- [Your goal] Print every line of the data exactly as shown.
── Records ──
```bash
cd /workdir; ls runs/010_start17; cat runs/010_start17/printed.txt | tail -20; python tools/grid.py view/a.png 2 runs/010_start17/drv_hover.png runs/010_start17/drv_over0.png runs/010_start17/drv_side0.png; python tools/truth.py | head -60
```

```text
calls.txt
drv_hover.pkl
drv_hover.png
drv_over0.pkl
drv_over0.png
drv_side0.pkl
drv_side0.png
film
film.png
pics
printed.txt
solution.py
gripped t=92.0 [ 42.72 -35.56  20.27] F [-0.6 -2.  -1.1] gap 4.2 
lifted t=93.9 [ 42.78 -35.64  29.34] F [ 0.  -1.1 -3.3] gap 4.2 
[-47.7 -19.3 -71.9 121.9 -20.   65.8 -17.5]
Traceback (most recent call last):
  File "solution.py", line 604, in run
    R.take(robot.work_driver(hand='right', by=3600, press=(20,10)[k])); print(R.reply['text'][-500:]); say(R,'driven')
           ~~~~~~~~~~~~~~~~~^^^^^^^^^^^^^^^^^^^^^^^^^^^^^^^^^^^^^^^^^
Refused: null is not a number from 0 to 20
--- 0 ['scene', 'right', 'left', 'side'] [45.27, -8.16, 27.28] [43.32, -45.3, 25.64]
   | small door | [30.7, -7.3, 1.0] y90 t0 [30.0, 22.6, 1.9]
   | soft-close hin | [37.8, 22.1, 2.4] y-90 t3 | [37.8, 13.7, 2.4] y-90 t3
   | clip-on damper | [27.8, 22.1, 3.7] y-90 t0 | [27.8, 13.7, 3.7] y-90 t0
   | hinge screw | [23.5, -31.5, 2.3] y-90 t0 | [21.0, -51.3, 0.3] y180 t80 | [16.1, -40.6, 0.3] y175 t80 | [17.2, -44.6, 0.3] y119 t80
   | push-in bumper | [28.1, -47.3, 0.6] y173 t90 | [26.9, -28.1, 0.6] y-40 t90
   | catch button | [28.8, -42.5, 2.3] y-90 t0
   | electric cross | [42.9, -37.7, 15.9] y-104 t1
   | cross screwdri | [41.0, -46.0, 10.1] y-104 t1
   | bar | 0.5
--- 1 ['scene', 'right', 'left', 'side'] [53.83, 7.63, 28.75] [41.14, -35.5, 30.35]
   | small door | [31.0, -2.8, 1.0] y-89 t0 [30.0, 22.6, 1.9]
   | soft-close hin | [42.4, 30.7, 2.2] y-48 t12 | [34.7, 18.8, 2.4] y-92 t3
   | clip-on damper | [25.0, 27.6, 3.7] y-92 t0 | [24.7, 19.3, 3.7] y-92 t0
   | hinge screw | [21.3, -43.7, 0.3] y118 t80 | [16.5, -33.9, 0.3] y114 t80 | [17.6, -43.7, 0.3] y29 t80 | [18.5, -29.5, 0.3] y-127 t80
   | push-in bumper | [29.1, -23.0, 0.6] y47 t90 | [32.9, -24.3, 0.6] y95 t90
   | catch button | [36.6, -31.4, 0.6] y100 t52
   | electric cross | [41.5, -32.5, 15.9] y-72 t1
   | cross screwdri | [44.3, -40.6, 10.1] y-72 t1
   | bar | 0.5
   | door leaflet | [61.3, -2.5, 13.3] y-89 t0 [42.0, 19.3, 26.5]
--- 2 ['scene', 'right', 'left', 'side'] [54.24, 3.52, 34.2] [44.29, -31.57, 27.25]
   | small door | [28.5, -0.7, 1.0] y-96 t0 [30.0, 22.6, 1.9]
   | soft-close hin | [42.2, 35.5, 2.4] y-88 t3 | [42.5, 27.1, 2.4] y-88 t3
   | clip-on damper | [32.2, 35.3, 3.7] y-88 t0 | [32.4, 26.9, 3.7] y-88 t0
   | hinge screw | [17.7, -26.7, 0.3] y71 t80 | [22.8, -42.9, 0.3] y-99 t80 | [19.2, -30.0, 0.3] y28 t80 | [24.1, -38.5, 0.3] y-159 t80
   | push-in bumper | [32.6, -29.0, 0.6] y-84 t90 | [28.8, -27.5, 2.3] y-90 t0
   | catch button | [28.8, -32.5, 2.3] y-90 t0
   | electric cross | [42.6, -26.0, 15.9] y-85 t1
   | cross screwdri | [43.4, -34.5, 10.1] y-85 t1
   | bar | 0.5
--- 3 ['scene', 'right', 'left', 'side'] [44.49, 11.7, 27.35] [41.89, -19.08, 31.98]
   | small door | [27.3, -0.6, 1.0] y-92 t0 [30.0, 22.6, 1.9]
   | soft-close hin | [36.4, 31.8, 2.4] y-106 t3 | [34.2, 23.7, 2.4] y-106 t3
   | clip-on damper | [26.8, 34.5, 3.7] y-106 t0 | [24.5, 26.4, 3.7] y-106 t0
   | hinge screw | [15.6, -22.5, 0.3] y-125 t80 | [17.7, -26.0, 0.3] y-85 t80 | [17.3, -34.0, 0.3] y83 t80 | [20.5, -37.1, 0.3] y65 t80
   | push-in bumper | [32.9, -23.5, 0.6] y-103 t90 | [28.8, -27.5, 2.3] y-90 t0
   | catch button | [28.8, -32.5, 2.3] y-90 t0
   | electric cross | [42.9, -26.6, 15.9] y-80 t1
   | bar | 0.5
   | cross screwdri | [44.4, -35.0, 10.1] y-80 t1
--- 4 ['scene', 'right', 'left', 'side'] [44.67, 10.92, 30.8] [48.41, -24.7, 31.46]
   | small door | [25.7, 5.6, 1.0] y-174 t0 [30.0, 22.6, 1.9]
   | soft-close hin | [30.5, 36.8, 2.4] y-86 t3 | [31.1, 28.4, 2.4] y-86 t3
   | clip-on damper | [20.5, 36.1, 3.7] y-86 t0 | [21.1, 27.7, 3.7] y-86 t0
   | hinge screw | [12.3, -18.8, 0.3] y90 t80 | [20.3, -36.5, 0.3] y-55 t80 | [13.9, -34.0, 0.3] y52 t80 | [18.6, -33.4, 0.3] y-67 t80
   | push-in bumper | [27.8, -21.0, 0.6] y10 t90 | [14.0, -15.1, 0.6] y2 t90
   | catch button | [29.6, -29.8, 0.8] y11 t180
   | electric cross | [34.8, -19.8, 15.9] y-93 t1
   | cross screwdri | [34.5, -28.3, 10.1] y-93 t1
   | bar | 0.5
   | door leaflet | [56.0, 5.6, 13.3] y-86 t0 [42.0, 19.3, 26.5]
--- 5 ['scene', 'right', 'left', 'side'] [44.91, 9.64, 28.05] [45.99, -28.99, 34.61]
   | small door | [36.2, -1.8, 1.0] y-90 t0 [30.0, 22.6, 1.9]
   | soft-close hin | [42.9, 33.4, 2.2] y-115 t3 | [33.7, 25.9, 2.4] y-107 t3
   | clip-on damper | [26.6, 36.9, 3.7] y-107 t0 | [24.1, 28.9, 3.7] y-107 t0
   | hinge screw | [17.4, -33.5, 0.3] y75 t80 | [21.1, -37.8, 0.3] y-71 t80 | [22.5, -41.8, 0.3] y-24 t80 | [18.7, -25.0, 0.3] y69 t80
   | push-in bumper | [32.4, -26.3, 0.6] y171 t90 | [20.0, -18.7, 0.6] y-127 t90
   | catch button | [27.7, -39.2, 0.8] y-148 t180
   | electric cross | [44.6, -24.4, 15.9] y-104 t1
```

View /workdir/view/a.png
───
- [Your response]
```bash
cd /workdir; ls runs/010_start17; cat runs/010_start17/printed.txt | tail -20; python tools/grid.py view/a.png 2 runs/010_start17/drv_hover.png runs/010_start17/drv_over0.png runs/010_start17/drv_side0.png; python tools/truth.py | head -60
```

```text
calls.txt
drv_hover.pkl
drv_hover.png
drv_over0.pkl
drv_over0.png
drv_side0.pkl
drv_side0.png
film
film.png
pics
printed.txt
solution.py
gripped t=92.0 [ 42.72 -35.56  20.27] F [-0.6 -2.  -1.1] gap 4.2 
lifted t=93.9 [ 42.78 -35.64  29.34] F [ 0.  -1.1 -3.3] gap 4.2 
[-47.7 -19.3 -71.9 121.9 -20.   65.8 -17.5]
Traceback (most recent call last):
  File "solution.py", line 604, in run
    R.take(robot.work_driver(hand='right', by=3600, press=(20,10)[k])); print(R.reply['text'][-500:]); say(R,'driven')
           ~~~~~~~~~~~~~~~~~^^^^^^^^^^^^^^^^^^^^^^^^^^^^^^^^^^^^^^^^^
Refused: null is not a number from 0 to 20
--- 0 ['scene', 'right', 'left', 'side'] [45.27, -8.16, 27.28] [43.32, -45.3, 25.64]
   | small door | [30.7, -7.3, 1.0] y90 t0 [30.0, 22.6, 1.9]
   | soft-close hin | [37.8, 22.1, 2.4] y-90 t3 | [37.8, 13.7, 2.4] y-90 t3
   | clip-on damper | [27.8, 22.1, 3.7] y-90 t0 | [27.8, 13.7, 3.7] y-90 t0
   | hinge screw | [23.5, -31.5, 2.3] y-90 t0 | [21.0, -51.3, 0.3] y180 t80 | [16.1, -40.6, 0.3] y175 t80 | [17.2, -44.6, 0.3] y119 t80
   | push-in bumper | [28.1, -47.3, 0.6] y173 t90 | [26.9, -28.1, 0.6] y-40 t90
   | catch button | [28.8, -42.5, 2.3] y-90 t0
   | electric cross | [42.9, -37.7, 15.9] y-104 t1
   | cross screwdri | [41.0, -46.0, 10.1] y-104 t1
   | bar | 0.5
--- 1 ['scene', 'right', 'left', 'side'] [53.83, 7.63, 28.75] [41.14, -35.5, 30.35]
   | small door | [31.0, -2.8, 1.0] y-89 t0 [30.0, 22.6, 1.9]
   | soft-close hin | [42.4, 30.7, 2.2] y-48 t12 | [34.7, 18.8, 2.4] y-92 t3
   | clip-on damper | [25.0, 27.6, 3.7] y-92 t0 | [24.7, 19.3, 3.7] y-92 t0
   | hinge screw | [21.3, -43.7, 0.3] y118 t80 | [16.5, -33.9, 0.3] y114 t80 | [17.6, -43.7, 0.3] y29 t80 | [18.5, -29.5, 0.3] y-127 t80
   | push-in bumper | [29.1, -23.0, 0.6] y47 t90 | [32.9, -24.3, 0.6] y95 t90
   | catch button | [36.6, -31.4, 0.6] y100 t52
   | electric cross | [41.5, -32.5, 15.9] y-72 t1
   | cross screwdri | [44.3, -40.6, 10.1] y-72 t1
   | bar | 0.5
   | door leaflet | [61.3, -2.5, 13.3] y-89 t0 [42.0, 19.3, 26.5]
--- 2 ['scene', 'right', 'left', 'side'] [54.24, 3.52, 34.2] [44.29, -31.57, 27.25]
   | small door | [28.5, -0.7, 1.0] y-96 t0 [30.0, 22.6, 1.9]
   | soft-close hin | [42.2, 35.5, 2.4] y-88 t3 | [42.5, 27.1, 2.4] y-88 t3
   | clip-on damper | [32.2, 35.3, 3.7] y-88 t0 | [32.4, 26.9, 3.7] y-88 t0
   | hinge screw | [17.7, -26.7, 0.3] y71 t80 | [22.8, -42.9, 0.3] y-99 t80 | [19.2, -30.0, 0.3] y28 t80 | [24.1, -38.5, 0.3] y-159 t80
   | push-in bumper | [32.6, -29.0, 0.6] y-84 t90 | [28.8, -27.5, 2.3] y-90 t0
   | catch button | [28.8, -32.5, 2.3] y-90 t0
   | electric cross | [42.6, -26.0, 15.9] y-85 t1
   | cross screwdri | [43.4, -34.5, 10.1] y-85 t1
   | bar | 0.5
--- 3 ['scene', 'right', 'left', 'side'] [44.49, 11.7, 27.35] [41.89, -19.08, 31.98]
   | small door | [27.3, -0.6, 1.0] y-92 t0 [30.0, 22.6, 1.9]
   | soft-close hin | [36.4, 31.8, 2.4] y-106 t3 | [34.2, 23.7, 2.4] y-106 t3
   | clip-on damper | [26.8, 34.5, 3.7] y-106 t0 | [24.5, 26.4, 3.7] y-106 t0
   | hinge screw | [15.6, -22.5, 0.3] y-125 t80 | [17.7, -26.0, 0.3] y-85 t80 | [17.3, -34.0, 0.3] y83 t80 | [20.5, -37.1, 0.3] y65 t80
   | push-in bumper | [32.9, -23.5, 0.6] y-103 t90 | [28.8, -27.5, 2.3] y-90 t0
   | catch button | [28.8, -32.5, 2.3] y-90 t0
   | electric cross | [42.9, -26.6, 15.9] y-80 t1
   | bar | 0.5
   | cross screwdri | [44.4, -35.0, 10.1] y-80 t1
--- 4 ['scene', 'right', 'left', 'side'] [44.67, 10.92, 30.8] [48.41, -24.7, 31.46]
   | small door | [25.7, 5.6, 1.0] y-174 t0 [30.0, 22.6, 1.9]
   | soft-close hin | [30.5, 36.8, 2.4] y-86 t3 | [31.1, 28.4, 2.4] y-86 t3
   | clip-on damper | [20.5, 36.1, 3.7] y-86 t0 | [21.1, 27.7, 3.7] y-86 t0
   | hinge screw | [12.3, -18.8, 0.3] y90 t80 | [20.3, -36.5, 0.3] y-55 t80 | [13.9, -34.0, 0.3] y52 t80 | [18.6, -33.4, 0.3] y-67 t80
   | push-in bumper | [27.8, -21.0, 0.6] y10 t90 | [14.0, -15.1, 0.6] y2 t90
   | catch button | [29.6, -29.8, 0.8] y11 t180
   | electric cross | [34.8, -19.8, 15.9] y-93 t1
   | cross screwdri | [34.5, -28.3, 10.1] y-93 t1
   | bar | 0.5
   | door leaflet | [56.0, 5.6, 13.3] y-86 t0 [42.0, 19.3, 26.5]
--- 5 ['scene', 'right', 'left', 'side'] [44.91, 9.64, 28.05] [45.99, -28.99, 34.61]
   | small door | [36.2, -1.8, 1.0] y-90 t0 [30.0, 22.6, 1.9]
   | soft-close hin | [42.9, 33.4, 2.2] y-115 t3 | [33.7, 25.9, 2.4] y-107 t3
   | clip-on damper | [26.6, 36.9, 3.7] y-107 t0 | [24.1, 28.9, 3.7] y-107 t0
   | hinge screw | [17.4, -33.5, 0.3] y75 t80 | [21.1, -37.8, 0.3] y-71 t80 | [22.5, -41.8, 0.3] y-24 t80 | [18.7, -25.0, 0.3] y69 t80
   | push-in bumper | [32.4, -26.3, 0.6] y171 t90 | [20.0, -18.7, 0.6] y-127 t90
   | catch button | [27.7, -39.2, 0.8] y-148 t180
   | electric cross | [44.6, -24.4, 15.9] y-104 t1
```

View /workdir/view/a.png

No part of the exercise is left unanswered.